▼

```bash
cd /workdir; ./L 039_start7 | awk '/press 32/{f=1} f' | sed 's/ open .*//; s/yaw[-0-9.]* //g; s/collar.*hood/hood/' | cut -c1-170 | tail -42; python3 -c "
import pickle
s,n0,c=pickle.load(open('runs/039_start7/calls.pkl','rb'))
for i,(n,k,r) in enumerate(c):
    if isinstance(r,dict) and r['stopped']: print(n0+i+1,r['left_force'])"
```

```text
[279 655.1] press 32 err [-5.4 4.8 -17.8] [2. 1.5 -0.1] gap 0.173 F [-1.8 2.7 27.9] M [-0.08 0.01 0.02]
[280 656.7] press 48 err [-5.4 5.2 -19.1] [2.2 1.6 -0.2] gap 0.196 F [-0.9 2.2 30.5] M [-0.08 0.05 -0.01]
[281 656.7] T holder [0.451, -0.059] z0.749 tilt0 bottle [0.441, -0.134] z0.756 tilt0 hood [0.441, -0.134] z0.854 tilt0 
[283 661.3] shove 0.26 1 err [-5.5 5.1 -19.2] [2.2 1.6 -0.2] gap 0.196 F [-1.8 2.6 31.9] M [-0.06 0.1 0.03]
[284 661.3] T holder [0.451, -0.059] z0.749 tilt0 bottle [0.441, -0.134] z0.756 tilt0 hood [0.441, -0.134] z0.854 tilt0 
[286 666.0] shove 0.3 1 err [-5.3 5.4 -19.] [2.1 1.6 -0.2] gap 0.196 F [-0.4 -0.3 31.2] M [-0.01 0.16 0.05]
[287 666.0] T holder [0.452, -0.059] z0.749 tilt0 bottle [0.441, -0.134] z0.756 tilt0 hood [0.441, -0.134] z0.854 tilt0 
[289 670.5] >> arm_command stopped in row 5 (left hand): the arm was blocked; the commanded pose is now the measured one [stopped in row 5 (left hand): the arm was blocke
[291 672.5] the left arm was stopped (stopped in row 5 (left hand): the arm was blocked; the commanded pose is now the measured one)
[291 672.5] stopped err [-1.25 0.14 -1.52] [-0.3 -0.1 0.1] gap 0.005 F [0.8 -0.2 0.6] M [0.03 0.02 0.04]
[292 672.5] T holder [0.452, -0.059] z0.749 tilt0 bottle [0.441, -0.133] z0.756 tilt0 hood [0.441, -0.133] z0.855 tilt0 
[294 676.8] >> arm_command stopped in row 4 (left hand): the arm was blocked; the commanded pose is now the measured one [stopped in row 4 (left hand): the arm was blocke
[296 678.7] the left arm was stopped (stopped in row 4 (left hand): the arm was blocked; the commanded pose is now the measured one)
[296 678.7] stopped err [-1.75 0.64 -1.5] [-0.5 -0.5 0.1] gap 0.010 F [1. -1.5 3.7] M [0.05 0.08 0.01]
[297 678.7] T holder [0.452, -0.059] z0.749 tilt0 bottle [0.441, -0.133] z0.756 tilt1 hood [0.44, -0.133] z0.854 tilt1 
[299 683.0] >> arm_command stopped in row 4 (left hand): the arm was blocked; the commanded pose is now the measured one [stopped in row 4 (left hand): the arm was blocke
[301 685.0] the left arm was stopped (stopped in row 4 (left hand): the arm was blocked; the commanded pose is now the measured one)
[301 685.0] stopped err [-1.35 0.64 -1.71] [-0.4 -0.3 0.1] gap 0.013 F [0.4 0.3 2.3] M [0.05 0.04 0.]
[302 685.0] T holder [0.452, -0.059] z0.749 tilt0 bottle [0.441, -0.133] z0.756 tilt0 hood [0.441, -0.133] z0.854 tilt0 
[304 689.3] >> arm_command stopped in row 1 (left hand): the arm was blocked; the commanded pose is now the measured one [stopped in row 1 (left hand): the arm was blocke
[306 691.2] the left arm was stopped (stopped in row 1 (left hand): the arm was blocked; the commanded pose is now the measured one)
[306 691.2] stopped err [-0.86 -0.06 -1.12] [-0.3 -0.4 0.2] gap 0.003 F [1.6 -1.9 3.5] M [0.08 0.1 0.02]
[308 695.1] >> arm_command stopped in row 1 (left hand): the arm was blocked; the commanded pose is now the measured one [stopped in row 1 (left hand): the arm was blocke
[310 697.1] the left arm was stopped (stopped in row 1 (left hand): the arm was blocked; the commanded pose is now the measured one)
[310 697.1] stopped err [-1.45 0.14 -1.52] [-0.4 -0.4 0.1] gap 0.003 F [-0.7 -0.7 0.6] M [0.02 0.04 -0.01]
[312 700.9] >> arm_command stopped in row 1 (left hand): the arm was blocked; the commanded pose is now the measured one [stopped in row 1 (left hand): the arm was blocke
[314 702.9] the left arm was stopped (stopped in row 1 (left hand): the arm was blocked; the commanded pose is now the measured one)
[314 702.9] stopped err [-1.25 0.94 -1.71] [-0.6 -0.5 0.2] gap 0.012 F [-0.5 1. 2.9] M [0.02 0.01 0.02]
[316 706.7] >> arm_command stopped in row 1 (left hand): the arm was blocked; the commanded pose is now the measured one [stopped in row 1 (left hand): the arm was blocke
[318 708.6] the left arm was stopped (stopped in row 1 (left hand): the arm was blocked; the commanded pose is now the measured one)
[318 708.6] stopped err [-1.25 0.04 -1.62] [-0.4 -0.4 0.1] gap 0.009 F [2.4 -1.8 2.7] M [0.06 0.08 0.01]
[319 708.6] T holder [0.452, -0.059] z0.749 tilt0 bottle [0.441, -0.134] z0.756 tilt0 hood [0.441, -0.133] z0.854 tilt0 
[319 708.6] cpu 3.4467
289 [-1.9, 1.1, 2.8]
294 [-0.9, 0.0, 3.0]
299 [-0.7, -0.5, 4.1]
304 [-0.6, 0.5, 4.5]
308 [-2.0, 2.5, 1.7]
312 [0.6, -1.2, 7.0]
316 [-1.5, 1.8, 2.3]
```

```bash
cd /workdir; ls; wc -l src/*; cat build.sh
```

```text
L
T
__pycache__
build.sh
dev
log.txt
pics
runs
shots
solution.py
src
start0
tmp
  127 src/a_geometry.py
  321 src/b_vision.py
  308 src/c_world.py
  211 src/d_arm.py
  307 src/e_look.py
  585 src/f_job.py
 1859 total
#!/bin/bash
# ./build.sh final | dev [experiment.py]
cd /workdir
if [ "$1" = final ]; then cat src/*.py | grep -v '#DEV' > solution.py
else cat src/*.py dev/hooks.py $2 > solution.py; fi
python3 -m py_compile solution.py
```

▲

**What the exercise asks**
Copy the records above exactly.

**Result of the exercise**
```bash
cd /workdir; ./L 039_start7 | awk '/press 32/{f=1} f' | sed 's/ open .*//; s/yaw[-0-9.]* //g; s/collar.*hood/hood/' | cut -c1-170 | tail -42; python3 -c "
import pickle
s,n0,c=pickle.load(open('runs/039_start7/calls.pkl','rb'))
for i,(n,k,r) in enumerate(c):
    if isinstance(r,dict) and r['stopped']: print(n0+i+1,r['left_force'])"
```

```text
[279 655.1] press 32 err [-5.4 4.8 -17.8] [2. 1.5 -0.1] gap 0.173 F [-1.8 2.7 27.9] M [-0.08 0.01 0.02]
[280 656.7] press 48 err [-5.4 5.2 -19.1] [2.2 1.6 -0.2] gap 0.196 F [-0.9 2.2 30.5] M [-0.08 0.05 -0.01]
[281 656.7] T holder [0.451, -0.059] z0.749 tilt0 bottle [0.441, -0.134] z0.756 tilt0 hood [0.441, -0.134] z0.854 tilt0 
[283 661.3] shove 0.26 1 err [-5.5 5.1 -19.2] [2.2 1.6 -0.2] gap 0.196 F [-1.8 2.6 31.9] M [-0.06 0.1 0.03]
[284 661.3] T holder [0.451, -0.059] z0.749 tilt0 bottle [0.441, -0.134] z0.756 tilt0 hood [0.441, -0.134] z0.854 tilt0 
[286 666.0] shove 0.3 1 err [-5.3 5.4 -19.] [2.1 1.6 -0.2] gap 0.196 F [-0.4 -0.3 31.2] M [-0.01 0.16 0.05]
[287 666.0] T holder [0.452, -0.059] z0.749 tilt0 bottle [0.441, -0.134] z0.756 tilt0 hood [0.441, -0.134] z0.854 tilt0 
[289 670.5] >> arm_command stopped in row 5 (left hand): the arm was blocked; the commanded pose is now the measured one [stopped in row 5 (left hand): the arm was blocke
[291 672.5] the left arm was stopped (stopped in row 5 (left hand): the arm was blocked; the commanded pose is now the measured one)
[291 672.5] stopped err [-1.25 0.14 -1.52] [-0.3 -0.1 0.1] gap 0.005 F [0.8 -0.2 0.6] M [0.03 0.02 0.04]
[292 672.5] T holder [0.452, -0.059] z0.749 tilt0 bottle [0.441, -0.133] z0.756 tilt0 hood [0.441, -0.133] z0.855 tilt0 
[294 676.8] >> arm_command stopped in row 4 (left hand): the arm was blocked; the commanded pose is now the measured one [stopped in row 4 (left hand): the arm was blocke
[296 678.7] the left arm was stopped (stopped in row 4 (left hand): the arm was blocked; the commanded pose is now the measured one)
[296 678.7] stopped err [-1.75 0.64 -1.5] [-0.5 -0.5 0.1] gap 0.010 F [1. -1.5 3.7] M [0.05 0.08 0.01]
[297 678.7] T holder [0.452, -0.059] z0.749 tilt0 bottle [0.441, -0.133] z0.756 tilt1 hood [0.44, -0.133] z0.854 tilt1 
[299 683.0] >> arm_command stopped in row 4 (left hand): the arm was blocked; the commanded pose is now the measured one [stopped in row 4 (left hand): the arm was blocke
[301 685.0] the left arm was stopped (stopped in row 4 (left hand): the arm was blocked; the commanded pose is now the measured one)
[301 685.0] stopped err [-1.35 0.64 -1.71] [-0.4 -0.3 0.1] gap 0.013 F [0.4 0.3 2.3] M [0.05 0.04 0.]
[302 685.0] T holder [0.452, -0.059] z0.749 tilt0 bottle [0.441, -0.133] z0.756 tilt0 hood [0.441, -0.133] z0.854 tilt0 
[304 689.3] >> arm_command stopped in row 1 (left hand): the arm was blocked; the commanded pose is now the measured one [stopped in row 1 (left hand): the arm was blocke
[306 691.2] the left arm was stopped (stopped in row 1 (left hand): the arm was blocked; the commanded pose is now the measured one)
[306 691.2] stopped err [-0.86 -0.06 -1.12] [-0.3 -0.4 0.2] gap 0.003 F [1.6 -1.9 3.5] M [0.08 0.1 0.02]
[308 695.1] >> arm_command stopped in row 1 (left hand): the arm was blocked; the commanded pose is now the measured one [stopped in row 1 (left hand): the arm was blocke
[310 697.1] the left arm was stopped (stopped in row 1 (left hand): the arm was blocked; the commanded pose is now the measured one)
[310 697.1] stopped err [-1.45 0.14 -1.52] [-0.4 -0.4 0.1] gap 0.003 F [-0.7 -0.7 0.6] M [0.02 0.04 -0.01]
[312 700.9] >> arm_command stopped in row 1 (left hand): the arm was blocked; the commanded pose is now the measured one [stopped in row 1 (left hand): the arm was blocke
[314 702.9] the left arm was stopped (stopped in row 1 (left hand): the arm was blocked; the commanded pose is now the measured one)
[314 702.9] stopped err [-1.25 0.94 -1.71] [-0.6 -0.5 0.2] gap 0.012 F [-0.5 1. 2.9] M [0.02 0.01 0.02]
[316 706.7] >> arm_command stopped in row 1 (left hand): the arm was blocked; the commanded pose is now the measured one [stopped in row 1 (left hand): the arm was blocke
[318 708.6] the left arm was stopped (stopped in row 1 (left hand): the arm was blocked; the commanded pose is now the measured one)
[318 708.6] stopped err [-1.25 0.04 -1.62] [-0.4 -0.4 0.1] gap 0.009 F [2.4 -1.8 2.7] M [0.06 0.08 0.01]
[319 708.6] T holder [0.452, -0.059] z0.749 tilt0 bottle [0.441, -0.134] z0.756 tilt0 hood [0.441, -0.133] z0.854 tilt0 
[319 708.6] cpu 3.4467
289 [-1.9, 1.1, 2.8]
294 [-0.9, 0.0, 3.0]
299 [-0.7, -0.5, 4.1]
304 [-0.6, 0.5, 4.5]
308 [-2.0, 2.5, 1.7]
312 [0.6, -1.2, 7.0]
316 [-1.5, 1.8, 2.3]
```

```bash
cd /workdir; ls; wc -l src/*; cat build.sh
```

```text
L
T
__pycache__
build.sh
dev
log.txt
pics
runs
shots
solution.py
src
start0
tmp
  127 src/a_geometry.py
  321 src/b_vision.py
  308 src/c_world.py
  211 src/d_arm.py
  307 src/e_look.py
  585 src/f_job.py
 1859 total
#!/bin/bash
# ./build.sh final | dev [experiment.py]
cd /workdir
if [ "$1" = final ]; then cat src/*.py | grep -v '#DEV' > solution.py
else cat src/*.py dev/hooks.py $2 > solution.py; fi
python3 -m py_compile solution.py
```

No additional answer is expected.